Stephen Fry on the revolution of Cloud Computing
From the ancient Sumerian's invention of the abacus, right through to Tim Berners-Lee's pioneering of the World Wide Web - humans have always been inspired by the ability that technology has to change the way we live.
We find ourselves at the dawn of an exciting new era in technology: the era of utility computing.
Cloud computing, as household legend Stephen Fry explains in this animation, has the potential to do for today's businesses what the Industrial Revolution did for mass production. Cloud services are all about utility. Just like electricity and water, we now have the power to turn our computing on and off, or scale it up or down, at the flick of a switch.

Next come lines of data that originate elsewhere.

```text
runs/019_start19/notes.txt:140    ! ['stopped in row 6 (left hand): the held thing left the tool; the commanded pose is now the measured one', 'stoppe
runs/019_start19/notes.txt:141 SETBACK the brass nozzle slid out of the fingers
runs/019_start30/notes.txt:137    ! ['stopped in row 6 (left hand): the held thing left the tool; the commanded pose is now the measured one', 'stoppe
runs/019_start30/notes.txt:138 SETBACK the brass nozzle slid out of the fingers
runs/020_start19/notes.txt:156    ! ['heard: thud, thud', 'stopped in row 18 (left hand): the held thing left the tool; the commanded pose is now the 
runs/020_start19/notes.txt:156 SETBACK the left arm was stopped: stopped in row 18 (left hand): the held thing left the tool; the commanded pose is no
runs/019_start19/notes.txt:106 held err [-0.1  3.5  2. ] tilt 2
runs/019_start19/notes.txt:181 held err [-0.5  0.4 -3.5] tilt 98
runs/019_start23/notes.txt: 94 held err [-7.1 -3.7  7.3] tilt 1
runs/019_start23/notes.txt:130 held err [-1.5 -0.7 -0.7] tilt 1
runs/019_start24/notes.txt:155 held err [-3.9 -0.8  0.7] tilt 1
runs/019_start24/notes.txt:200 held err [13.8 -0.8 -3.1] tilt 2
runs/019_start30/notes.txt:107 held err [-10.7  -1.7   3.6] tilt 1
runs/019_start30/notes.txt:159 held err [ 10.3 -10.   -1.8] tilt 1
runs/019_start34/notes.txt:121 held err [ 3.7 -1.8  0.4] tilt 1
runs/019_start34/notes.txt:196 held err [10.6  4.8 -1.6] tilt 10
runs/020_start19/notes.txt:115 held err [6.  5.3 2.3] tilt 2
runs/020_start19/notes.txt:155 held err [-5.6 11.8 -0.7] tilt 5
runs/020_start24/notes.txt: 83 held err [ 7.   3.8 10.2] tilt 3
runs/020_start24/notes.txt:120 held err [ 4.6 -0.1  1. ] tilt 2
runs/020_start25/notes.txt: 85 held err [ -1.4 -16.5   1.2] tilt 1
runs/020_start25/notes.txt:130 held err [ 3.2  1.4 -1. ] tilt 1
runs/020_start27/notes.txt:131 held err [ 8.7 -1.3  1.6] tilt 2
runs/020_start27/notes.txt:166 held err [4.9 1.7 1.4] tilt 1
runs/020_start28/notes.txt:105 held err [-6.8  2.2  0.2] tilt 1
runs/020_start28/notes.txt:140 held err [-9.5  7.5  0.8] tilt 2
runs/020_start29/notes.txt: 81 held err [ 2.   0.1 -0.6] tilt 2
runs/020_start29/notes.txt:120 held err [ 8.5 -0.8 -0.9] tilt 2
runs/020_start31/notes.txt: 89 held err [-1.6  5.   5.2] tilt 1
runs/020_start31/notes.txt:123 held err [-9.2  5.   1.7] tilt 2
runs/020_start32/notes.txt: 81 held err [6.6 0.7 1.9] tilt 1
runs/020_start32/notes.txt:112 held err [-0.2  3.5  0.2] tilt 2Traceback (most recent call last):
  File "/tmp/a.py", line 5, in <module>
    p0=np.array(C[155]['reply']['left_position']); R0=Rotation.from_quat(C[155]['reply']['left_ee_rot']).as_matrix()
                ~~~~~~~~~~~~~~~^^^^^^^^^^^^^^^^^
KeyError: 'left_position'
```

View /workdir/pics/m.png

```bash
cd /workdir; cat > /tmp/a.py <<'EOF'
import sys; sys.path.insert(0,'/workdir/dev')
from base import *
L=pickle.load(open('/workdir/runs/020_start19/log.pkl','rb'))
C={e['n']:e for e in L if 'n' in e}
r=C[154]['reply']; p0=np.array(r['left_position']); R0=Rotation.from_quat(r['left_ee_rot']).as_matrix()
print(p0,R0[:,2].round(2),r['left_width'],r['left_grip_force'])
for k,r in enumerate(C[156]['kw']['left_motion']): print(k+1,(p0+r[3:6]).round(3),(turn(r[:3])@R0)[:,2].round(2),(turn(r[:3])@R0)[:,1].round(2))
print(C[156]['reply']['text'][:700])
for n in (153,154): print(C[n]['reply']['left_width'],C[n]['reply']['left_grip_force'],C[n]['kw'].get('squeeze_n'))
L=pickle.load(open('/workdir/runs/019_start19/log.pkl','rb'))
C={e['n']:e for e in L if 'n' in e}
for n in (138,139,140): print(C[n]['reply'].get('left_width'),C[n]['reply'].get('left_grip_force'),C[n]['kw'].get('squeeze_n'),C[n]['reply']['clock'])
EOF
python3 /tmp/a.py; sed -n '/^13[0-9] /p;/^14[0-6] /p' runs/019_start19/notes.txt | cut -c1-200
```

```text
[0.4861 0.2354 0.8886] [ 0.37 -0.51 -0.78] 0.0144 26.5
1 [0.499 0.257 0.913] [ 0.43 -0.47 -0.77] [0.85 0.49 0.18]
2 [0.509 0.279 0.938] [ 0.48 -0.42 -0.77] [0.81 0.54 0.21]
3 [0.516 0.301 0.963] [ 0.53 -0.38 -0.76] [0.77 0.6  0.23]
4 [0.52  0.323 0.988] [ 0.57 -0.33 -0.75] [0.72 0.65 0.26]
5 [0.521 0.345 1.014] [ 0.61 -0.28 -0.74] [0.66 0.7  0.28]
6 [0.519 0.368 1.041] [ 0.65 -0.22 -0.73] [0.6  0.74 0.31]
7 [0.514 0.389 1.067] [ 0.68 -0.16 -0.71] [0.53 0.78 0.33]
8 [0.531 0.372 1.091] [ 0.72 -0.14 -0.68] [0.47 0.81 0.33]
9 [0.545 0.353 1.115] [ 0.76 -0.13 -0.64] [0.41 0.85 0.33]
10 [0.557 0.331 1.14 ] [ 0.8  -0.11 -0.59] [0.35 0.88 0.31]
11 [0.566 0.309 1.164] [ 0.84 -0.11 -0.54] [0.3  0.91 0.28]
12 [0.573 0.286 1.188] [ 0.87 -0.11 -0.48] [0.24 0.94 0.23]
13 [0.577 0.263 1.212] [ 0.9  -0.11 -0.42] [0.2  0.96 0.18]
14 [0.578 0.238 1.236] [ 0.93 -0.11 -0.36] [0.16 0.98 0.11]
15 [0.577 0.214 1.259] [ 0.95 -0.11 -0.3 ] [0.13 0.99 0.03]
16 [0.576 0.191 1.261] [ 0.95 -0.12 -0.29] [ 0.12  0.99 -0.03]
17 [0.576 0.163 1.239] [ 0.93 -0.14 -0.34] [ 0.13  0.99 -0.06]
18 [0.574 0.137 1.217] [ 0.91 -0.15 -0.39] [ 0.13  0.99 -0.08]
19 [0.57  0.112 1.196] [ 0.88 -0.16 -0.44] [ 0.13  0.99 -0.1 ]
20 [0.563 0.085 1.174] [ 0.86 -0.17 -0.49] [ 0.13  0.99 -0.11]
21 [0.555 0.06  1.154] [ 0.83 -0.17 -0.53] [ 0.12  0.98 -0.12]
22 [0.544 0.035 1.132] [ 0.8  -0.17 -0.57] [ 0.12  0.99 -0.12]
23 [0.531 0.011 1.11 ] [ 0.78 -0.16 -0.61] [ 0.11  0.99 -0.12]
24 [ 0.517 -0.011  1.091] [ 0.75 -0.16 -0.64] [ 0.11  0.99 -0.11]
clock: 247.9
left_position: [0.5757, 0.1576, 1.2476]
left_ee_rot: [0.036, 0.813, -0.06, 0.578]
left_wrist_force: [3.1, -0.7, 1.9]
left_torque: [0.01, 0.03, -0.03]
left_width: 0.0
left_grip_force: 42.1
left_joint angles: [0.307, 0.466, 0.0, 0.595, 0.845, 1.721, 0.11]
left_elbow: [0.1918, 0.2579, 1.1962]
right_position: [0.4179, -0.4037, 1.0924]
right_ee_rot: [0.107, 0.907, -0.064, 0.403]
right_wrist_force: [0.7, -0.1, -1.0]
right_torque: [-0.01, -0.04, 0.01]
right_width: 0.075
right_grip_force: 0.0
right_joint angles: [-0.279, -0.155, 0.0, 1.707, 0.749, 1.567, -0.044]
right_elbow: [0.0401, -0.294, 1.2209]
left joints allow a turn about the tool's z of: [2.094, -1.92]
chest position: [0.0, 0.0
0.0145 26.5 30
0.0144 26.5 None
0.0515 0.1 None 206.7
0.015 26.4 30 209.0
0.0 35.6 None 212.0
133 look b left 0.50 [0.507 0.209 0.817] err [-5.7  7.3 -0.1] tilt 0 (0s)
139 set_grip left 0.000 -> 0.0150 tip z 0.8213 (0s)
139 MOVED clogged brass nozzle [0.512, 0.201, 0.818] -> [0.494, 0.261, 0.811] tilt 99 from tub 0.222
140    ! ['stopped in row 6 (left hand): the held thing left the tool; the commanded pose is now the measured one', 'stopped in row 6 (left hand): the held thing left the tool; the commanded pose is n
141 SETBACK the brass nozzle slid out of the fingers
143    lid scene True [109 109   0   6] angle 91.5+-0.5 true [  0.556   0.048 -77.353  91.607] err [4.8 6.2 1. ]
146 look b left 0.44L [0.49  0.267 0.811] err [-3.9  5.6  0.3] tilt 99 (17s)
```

As Mr. Fry quite nicely puts it: people don't want the power station, they want the light. Businesses don't want to buy an entire data centre; they want to be able to click a button and power on as many or as few virtual machines as they need, and just pay for those.
We live in a world where we can scale memory, processing and storage at the touch of a button while only ever paying for the amount we use. The flexibility and choice organisations now have at their fingertips is almost limitless.
Like the pioneers of the industrial revolution, business leaders of today understand that the power of technology lies in what it can deliver to them and their customers. They need to serve their customers faster and better than ever before. Cloud allows them to do that without the hefty price-tag that on-premise computing bears.